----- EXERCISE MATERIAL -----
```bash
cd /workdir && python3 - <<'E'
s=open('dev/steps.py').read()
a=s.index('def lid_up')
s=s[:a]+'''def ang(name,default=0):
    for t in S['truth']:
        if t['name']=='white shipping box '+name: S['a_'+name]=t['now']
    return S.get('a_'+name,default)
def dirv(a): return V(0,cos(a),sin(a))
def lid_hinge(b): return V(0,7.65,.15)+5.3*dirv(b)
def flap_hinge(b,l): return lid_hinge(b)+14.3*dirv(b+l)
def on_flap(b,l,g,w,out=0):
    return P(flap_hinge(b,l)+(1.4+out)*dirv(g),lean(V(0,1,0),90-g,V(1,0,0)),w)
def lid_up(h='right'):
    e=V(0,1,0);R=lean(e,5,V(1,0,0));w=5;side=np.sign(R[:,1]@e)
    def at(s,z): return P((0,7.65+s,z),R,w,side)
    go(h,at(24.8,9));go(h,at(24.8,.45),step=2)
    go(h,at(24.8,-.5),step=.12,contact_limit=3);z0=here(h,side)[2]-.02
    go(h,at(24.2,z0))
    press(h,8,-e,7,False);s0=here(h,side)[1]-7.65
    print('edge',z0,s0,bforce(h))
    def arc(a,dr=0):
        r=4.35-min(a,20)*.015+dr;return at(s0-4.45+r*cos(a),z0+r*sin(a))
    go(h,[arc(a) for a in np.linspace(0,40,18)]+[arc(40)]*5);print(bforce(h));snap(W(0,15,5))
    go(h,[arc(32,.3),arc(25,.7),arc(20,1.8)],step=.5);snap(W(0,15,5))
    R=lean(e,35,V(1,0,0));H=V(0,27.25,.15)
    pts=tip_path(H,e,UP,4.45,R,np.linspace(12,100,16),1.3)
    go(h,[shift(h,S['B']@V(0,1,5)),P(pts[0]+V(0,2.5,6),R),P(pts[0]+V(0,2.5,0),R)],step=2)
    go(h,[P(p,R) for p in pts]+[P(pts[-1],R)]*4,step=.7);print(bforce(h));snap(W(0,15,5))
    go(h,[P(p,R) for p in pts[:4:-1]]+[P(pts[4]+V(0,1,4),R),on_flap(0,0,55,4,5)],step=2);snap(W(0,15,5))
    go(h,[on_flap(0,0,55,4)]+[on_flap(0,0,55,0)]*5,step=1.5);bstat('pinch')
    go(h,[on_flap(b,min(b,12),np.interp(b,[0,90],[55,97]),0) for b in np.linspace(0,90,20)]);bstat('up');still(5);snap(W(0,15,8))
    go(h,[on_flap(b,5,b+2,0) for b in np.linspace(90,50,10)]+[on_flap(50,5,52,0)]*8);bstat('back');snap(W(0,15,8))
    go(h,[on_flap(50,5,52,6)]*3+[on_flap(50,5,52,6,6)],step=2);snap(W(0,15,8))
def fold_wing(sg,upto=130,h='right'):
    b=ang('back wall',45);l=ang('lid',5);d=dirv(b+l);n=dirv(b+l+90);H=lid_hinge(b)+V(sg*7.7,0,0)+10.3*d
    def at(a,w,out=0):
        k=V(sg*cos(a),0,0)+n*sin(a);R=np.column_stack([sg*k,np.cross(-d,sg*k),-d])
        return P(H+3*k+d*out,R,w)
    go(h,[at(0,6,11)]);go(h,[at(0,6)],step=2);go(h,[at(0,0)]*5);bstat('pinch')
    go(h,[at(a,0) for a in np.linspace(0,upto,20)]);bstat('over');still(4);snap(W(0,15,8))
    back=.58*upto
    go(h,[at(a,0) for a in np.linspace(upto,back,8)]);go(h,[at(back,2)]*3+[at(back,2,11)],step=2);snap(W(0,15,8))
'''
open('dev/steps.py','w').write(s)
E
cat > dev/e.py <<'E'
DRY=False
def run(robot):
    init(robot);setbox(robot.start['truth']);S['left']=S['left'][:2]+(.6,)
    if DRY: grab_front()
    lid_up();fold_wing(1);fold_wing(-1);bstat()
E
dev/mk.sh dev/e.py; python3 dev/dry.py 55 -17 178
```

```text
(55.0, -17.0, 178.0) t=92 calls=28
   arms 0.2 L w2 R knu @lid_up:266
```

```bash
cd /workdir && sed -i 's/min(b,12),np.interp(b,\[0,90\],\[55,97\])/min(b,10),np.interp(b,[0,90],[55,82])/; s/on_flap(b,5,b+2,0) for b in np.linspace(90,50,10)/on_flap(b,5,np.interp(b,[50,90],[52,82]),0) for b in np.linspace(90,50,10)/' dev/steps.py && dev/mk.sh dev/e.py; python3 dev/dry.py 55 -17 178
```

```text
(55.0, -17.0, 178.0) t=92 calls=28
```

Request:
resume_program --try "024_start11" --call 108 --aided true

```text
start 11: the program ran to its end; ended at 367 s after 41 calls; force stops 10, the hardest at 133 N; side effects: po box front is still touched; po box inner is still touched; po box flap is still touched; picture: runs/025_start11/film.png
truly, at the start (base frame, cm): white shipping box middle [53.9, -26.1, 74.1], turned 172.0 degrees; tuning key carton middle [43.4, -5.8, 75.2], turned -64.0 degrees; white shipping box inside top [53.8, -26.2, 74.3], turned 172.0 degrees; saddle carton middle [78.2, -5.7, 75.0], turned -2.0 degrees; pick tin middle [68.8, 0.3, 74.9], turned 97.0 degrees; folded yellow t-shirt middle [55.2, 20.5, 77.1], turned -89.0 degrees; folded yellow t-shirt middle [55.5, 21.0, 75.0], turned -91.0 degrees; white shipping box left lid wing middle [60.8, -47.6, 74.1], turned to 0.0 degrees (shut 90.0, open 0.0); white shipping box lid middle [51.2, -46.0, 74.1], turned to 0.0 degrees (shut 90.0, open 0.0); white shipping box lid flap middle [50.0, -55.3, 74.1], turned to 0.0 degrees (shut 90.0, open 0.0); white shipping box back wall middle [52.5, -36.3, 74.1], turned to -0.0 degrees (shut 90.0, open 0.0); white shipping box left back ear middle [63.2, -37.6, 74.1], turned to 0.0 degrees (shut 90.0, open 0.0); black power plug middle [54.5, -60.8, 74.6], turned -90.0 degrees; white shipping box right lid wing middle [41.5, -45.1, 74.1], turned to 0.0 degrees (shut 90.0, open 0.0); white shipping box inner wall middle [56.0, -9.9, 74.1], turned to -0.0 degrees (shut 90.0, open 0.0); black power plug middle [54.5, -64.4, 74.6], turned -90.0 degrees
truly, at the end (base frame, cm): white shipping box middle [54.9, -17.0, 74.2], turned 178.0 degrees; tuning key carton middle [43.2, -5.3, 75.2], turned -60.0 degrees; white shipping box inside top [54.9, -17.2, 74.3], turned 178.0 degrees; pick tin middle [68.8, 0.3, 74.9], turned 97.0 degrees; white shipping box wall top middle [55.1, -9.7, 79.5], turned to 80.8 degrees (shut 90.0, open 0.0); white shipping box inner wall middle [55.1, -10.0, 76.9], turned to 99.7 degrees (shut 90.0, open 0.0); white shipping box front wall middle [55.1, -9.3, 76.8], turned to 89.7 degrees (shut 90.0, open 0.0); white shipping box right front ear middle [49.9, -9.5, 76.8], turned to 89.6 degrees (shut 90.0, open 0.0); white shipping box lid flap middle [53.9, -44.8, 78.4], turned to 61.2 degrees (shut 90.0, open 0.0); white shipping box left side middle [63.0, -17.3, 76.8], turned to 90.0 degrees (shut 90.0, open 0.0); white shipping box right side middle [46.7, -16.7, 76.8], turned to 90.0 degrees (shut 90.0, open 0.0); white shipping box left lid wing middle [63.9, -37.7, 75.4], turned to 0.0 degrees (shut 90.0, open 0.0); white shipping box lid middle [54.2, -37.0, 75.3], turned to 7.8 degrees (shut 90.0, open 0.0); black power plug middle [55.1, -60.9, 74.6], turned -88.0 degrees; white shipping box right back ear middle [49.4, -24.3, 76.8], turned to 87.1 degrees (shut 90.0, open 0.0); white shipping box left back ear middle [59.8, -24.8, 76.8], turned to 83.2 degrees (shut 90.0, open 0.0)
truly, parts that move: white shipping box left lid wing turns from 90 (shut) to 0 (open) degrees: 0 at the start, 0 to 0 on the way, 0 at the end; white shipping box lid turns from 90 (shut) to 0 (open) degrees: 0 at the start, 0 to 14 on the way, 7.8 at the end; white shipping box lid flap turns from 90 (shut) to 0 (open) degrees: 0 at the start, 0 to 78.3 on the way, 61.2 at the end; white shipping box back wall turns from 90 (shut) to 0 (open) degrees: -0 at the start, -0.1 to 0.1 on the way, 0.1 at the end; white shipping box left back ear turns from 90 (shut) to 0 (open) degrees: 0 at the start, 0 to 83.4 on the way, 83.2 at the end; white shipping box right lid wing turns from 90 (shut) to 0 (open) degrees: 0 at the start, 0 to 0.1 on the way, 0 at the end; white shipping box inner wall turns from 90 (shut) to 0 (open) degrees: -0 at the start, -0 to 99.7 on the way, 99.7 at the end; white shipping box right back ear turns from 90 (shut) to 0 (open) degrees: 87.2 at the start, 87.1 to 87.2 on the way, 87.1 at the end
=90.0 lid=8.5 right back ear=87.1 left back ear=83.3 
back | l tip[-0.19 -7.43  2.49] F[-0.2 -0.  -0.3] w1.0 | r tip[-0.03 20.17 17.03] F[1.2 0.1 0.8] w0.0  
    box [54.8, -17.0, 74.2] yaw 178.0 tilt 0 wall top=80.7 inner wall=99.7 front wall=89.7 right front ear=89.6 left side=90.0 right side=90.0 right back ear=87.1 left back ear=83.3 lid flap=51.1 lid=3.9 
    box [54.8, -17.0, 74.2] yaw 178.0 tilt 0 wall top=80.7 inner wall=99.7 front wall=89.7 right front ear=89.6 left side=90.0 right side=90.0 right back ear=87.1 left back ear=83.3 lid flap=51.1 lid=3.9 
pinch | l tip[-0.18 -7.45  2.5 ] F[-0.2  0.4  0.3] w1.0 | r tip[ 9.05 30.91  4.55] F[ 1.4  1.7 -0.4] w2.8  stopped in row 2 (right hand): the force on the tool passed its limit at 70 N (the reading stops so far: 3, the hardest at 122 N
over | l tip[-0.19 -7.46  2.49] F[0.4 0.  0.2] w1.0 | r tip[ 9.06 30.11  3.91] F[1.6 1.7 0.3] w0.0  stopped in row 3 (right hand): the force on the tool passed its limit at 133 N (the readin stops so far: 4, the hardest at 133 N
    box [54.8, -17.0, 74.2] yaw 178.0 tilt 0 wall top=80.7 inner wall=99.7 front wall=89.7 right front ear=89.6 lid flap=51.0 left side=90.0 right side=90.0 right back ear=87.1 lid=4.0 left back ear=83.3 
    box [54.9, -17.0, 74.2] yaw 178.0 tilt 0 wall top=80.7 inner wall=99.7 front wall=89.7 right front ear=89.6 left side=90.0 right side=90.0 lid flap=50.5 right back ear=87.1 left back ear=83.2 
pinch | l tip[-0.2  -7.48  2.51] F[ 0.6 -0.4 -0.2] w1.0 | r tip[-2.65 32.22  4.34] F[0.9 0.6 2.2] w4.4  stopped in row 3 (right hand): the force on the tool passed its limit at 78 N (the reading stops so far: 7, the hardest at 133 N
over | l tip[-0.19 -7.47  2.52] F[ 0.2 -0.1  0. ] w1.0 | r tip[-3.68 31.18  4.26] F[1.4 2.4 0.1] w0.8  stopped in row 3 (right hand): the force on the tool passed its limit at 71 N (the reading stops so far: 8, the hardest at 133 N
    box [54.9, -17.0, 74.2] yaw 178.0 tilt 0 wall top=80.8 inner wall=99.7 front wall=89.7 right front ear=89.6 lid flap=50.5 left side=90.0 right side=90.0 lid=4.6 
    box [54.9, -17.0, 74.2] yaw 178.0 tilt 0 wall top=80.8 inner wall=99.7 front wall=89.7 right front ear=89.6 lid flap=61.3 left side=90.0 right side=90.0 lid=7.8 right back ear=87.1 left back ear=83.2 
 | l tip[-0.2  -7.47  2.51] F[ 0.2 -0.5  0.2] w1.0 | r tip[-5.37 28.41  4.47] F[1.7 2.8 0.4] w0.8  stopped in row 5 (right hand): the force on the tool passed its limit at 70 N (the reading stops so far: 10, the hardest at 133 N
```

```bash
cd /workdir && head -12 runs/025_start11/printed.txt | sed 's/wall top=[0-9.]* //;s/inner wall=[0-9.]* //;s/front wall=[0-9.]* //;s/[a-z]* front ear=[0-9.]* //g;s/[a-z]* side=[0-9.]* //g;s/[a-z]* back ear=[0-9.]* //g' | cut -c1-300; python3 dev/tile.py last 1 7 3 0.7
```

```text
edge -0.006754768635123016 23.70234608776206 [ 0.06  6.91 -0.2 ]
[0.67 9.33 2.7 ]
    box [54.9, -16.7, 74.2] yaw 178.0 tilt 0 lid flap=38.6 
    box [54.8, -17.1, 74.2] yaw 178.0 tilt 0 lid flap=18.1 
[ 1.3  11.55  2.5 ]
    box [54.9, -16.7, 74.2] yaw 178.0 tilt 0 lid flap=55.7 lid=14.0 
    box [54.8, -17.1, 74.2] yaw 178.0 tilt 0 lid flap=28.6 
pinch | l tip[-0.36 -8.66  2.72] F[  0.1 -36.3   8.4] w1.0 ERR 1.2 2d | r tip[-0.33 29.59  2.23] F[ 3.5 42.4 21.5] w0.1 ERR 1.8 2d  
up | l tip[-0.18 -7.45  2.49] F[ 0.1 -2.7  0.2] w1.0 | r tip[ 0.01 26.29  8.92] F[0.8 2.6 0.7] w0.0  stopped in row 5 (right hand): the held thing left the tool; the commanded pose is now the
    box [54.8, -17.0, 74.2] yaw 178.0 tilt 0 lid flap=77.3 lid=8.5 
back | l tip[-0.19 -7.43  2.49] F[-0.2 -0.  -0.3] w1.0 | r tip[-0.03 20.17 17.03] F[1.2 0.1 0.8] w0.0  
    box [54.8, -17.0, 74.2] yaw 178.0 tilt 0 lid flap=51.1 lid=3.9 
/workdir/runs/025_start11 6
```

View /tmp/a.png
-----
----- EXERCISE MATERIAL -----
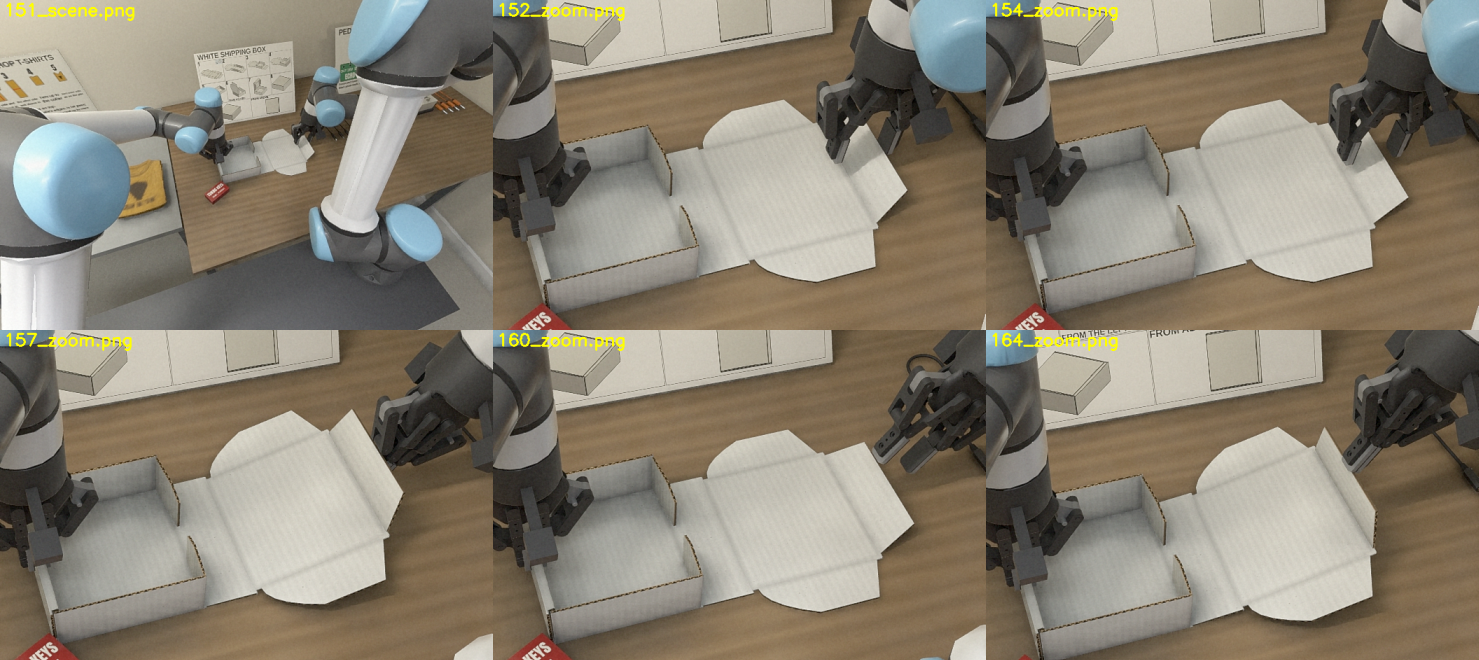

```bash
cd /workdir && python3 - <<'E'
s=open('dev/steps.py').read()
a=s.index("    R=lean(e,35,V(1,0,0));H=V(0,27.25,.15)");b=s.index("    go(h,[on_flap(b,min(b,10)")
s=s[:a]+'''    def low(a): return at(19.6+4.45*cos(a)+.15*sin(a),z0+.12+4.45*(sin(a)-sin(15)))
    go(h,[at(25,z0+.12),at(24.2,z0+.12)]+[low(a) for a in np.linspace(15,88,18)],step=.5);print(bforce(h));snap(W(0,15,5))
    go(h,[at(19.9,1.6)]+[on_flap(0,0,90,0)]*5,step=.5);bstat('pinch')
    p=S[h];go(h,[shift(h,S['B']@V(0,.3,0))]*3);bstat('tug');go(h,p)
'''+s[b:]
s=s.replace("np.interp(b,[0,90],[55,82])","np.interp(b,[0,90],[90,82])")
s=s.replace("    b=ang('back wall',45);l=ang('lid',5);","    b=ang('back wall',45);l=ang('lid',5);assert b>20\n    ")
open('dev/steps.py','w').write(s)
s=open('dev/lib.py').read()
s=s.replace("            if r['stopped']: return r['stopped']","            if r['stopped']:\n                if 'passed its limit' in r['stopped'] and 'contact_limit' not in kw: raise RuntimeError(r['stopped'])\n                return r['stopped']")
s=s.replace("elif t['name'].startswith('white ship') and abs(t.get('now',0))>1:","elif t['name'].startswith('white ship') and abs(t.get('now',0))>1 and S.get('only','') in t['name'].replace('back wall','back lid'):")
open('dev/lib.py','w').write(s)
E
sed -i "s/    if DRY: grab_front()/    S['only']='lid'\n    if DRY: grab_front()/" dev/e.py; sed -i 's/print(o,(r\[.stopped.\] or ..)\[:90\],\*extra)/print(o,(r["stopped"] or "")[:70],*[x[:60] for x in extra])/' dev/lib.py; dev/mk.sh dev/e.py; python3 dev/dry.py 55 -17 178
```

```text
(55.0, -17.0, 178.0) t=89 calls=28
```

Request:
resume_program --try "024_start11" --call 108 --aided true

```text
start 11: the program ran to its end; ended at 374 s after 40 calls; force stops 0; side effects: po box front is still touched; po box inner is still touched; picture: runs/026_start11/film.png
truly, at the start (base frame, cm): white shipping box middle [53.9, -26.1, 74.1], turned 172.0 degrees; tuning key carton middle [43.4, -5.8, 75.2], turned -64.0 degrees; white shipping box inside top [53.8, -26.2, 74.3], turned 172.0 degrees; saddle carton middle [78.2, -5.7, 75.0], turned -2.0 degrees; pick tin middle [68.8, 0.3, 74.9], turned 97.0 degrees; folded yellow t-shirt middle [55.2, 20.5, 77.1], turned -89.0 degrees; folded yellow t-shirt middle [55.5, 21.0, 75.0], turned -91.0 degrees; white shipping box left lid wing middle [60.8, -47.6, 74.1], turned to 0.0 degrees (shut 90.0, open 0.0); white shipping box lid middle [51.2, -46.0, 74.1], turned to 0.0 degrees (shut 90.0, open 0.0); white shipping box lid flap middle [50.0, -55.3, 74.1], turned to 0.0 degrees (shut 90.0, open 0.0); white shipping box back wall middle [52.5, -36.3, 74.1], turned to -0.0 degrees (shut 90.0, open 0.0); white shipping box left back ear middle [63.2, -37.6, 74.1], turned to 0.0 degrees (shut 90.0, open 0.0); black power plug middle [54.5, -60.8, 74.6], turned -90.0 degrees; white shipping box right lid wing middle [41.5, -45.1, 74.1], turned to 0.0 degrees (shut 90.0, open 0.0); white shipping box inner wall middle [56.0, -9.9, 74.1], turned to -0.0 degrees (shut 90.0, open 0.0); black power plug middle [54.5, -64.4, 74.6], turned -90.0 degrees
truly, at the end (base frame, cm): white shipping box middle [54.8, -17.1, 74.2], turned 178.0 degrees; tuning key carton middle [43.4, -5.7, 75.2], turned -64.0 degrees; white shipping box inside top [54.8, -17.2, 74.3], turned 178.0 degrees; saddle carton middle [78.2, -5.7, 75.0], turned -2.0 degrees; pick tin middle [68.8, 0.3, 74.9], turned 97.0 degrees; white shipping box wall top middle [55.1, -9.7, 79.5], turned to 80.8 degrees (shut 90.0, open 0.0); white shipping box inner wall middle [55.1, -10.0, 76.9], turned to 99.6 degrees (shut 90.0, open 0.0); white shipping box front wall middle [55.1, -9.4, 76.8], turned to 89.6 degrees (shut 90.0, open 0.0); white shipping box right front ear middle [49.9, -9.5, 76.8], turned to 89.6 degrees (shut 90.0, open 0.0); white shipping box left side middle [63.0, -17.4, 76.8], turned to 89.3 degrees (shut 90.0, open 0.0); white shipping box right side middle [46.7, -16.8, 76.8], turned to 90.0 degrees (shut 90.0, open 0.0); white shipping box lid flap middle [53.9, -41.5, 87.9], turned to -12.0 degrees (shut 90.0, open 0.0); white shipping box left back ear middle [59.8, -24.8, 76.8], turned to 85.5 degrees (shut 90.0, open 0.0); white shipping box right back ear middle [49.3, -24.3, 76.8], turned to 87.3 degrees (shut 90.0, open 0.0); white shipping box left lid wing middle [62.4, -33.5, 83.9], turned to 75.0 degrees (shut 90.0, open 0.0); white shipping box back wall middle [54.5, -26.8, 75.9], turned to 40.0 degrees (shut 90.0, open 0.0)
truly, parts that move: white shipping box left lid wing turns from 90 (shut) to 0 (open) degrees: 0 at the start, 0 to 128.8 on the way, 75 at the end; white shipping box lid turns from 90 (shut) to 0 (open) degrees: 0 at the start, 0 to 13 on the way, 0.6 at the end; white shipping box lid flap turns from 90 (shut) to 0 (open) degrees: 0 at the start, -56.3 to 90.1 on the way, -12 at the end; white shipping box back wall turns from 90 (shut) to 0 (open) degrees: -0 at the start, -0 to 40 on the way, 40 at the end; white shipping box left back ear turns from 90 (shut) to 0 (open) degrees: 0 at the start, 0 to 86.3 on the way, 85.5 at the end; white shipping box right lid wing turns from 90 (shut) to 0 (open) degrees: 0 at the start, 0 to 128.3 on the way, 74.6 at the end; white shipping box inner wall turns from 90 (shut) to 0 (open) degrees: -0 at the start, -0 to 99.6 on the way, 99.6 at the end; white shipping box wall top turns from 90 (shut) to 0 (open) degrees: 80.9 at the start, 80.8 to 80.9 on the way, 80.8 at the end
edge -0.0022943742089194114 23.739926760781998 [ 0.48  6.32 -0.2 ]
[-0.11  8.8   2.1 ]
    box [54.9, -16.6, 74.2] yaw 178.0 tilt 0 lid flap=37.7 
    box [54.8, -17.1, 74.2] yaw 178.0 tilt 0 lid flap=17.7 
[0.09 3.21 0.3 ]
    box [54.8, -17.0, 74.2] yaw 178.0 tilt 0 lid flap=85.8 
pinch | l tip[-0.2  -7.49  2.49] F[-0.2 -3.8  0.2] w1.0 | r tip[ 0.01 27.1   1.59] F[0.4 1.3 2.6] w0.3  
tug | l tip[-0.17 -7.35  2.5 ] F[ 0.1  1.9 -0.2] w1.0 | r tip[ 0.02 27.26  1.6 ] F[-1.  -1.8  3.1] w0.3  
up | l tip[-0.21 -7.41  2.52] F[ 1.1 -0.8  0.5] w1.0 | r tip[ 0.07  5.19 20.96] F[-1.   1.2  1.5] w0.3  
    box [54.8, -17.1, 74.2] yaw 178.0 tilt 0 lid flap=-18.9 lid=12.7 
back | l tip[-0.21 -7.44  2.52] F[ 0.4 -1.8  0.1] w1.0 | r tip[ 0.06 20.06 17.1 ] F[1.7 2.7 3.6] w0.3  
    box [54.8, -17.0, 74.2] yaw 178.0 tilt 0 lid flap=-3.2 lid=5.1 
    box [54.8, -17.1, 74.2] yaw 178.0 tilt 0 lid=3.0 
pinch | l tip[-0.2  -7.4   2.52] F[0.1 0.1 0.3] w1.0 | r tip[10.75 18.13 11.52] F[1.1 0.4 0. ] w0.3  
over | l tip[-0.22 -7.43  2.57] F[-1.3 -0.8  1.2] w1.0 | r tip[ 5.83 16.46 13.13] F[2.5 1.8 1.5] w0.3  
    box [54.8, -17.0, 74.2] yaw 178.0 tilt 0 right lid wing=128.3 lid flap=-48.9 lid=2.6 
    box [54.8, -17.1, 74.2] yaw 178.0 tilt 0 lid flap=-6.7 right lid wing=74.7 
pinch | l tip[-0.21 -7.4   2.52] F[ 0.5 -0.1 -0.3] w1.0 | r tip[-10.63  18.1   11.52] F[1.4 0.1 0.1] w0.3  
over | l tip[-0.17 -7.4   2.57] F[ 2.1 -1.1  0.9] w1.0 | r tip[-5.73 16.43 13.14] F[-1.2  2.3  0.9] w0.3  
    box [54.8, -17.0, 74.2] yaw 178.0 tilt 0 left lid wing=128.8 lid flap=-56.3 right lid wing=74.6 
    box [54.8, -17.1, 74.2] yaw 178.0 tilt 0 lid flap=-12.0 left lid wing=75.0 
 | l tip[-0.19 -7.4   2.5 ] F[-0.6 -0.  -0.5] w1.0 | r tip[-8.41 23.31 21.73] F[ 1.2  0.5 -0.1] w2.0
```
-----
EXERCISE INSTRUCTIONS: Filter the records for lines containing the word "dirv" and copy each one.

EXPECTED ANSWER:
def dirv(a): return V(0,cos(a),sin(a))
def lid_hinge(b): return V(0,7.65,.15)+5.3*dirv(b)
def flap_hinge(b,l): return lid_hinge(b)+14.3*dirv(b+l)
    return P(flap_hinge(b,l)+(1.4+out)*dirv(g),lean(V(0,1,0),90-g,V(1,0,0)),w)
    b=ang('back wall',45);l=ang('lid',5);d=dirv(b+l);n=dirv(b+l+90);H=lid_hinge(b)+V(sg*7.7,0,0)+10.3*d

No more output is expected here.